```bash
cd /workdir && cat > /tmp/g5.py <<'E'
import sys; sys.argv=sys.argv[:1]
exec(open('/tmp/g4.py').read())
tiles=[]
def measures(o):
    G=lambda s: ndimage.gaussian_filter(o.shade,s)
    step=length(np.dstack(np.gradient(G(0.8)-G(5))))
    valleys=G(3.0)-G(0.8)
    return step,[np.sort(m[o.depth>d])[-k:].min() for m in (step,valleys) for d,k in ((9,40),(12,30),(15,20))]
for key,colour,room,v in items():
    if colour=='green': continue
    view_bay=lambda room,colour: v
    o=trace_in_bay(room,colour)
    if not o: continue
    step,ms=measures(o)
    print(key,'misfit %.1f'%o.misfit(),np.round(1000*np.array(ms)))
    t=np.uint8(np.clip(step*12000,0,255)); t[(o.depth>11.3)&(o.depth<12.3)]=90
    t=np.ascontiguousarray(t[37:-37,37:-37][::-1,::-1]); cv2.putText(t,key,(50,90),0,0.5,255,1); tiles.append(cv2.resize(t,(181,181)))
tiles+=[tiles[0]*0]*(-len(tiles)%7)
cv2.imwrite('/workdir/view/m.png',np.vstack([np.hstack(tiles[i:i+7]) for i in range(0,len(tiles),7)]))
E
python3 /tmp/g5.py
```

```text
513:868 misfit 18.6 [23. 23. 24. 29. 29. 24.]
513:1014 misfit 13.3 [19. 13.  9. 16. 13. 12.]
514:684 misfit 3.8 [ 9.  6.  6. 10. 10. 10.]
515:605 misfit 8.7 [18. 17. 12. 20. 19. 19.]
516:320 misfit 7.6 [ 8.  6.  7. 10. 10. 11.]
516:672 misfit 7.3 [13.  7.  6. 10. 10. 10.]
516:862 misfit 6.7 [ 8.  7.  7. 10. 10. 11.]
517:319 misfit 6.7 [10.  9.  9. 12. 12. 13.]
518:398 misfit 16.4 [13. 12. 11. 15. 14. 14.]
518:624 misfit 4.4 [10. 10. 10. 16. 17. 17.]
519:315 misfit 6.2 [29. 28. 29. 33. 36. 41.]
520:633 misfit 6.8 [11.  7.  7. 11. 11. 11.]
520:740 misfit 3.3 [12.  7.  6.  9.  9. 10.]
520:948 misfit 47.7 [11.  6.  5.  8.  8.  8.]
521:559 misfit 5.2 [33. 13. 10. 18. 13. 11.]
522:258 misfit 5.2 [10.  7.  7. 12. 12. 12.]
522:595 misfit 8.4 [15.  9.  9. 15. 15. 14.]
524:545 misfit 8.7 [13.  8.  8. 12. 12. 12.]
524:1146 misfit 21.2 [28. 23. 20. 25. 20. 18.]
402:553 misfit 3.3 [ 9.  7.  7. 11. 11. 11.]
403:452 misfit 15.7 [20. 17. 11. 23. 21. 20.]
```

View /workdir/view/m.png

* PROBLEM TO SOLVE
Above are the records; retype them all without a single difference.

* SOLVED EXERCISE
```bash
cd /workdir && cat > /tmp/g5.py <<'E'
import sys; sys.argv=sys.argv[:1]
exec(open('/tmp/g4.py').read())
tiles=[]
def measures(o):
    G=lambda s: ndimage.gaussian_filter(o.shade,s)
    step=length(np.dstack(np.gradient(G(0.8)-G(5))))
    valleys=G(3.0)-G(0.8)
    return step,[np.sort(m[o.depth>d])[-k:].min() for m in (step,valleys) for d,k in ((9,40),(12,30),(15,20))]
for key,colour,room,v in items():
    if colour=='green': continue
    view_bay=lambda room,colour: v
    o=trace_in_bay(room,colour)
    if not o: continue
    step,ms=measures(o)
    print(key,'misfit %.1f'%o.misfit(),np.round(1000*np.array(ms)))
    t=np.uint8(np.clip(step*12000,0,255)); t[(o.depth>11.3)&(o.depth<12.3)]=90
    t=np.ascontiguousarray(t[37:-37,37:-37][::-1,::-1]); cv2.putText(t,key,(50,90),0,0.5,255,1); tiles.append(cv2.resize(t,(181,181)))
tiles+=[tiles[0]*0]*(-len(tiles)%7)
cv2.imwrite('/workdir/view/m.png',np.vstack([np.hstack(tiles[i:i+7]) for i in range(0,len(tiles),7)]))
E
python3 /tmp/g5.py
```

```text
513:868 misfit 18.6 [23. 23. 24. 29. 29. 24.]
513:1014 misfit 13.3 [19. 13.  9. 16. 13. 12.]
514:684 misfit 3.8 [ 9.  6.  6. 10. 10. 10.]
515:605 misfit 8.7 [18. 17. 12. 20. 19. 19.]
516:320 misfit 7.6 [ 8.  6.  7. 10. 10. 11.]
516:672 misfit 7.3 [13.  7.  6. 10. 10. 10.]
516:862 misfit 6.7 [ 8.  7.  7. 10. 10. 11.]
517:319 misfit 6.7 [10.  9.  9. 12. 12. 13.]
518:398 misfit 16.4 [13. 12. 11. 15. 14. 14.]
518:624 misfit 4.4 [10. 10. 10. 16. 17. 17.]
519:315 misfit 6.2 [29. 28. 29. 33. 36. 41.]
520:633 misfit 6.8 [11.  7.  7. 11. 11. 11.]
520:740 misfit 3.3 [12.  7.  6.  9.  9. 10.]
520:948 misfit 47.7 [11.  6.  5.  8.  8.  8.]
521:559 misfit 5.2 [33. 13. 10. 18. 13. 11.]
522:258 misfit 5.2 [10.  7.  7. 12. 12. 12.]
522:595 misfit 8.4 [15.  9.  9. 15. 15. 14.]
524:545 misfit 8.7 [13.  8.  8. 12. 12. 12.]
524:1146 misfit 21.2 [28. 23. 20. 25. 20. 18.]
402:553 misfit 3.3 [ 9.  7.  7. 11. 11. 11.]
403:452 misfit 15.7 [20. 17. 11. 23. 21. 20.]
```

View /workdir/view/m.png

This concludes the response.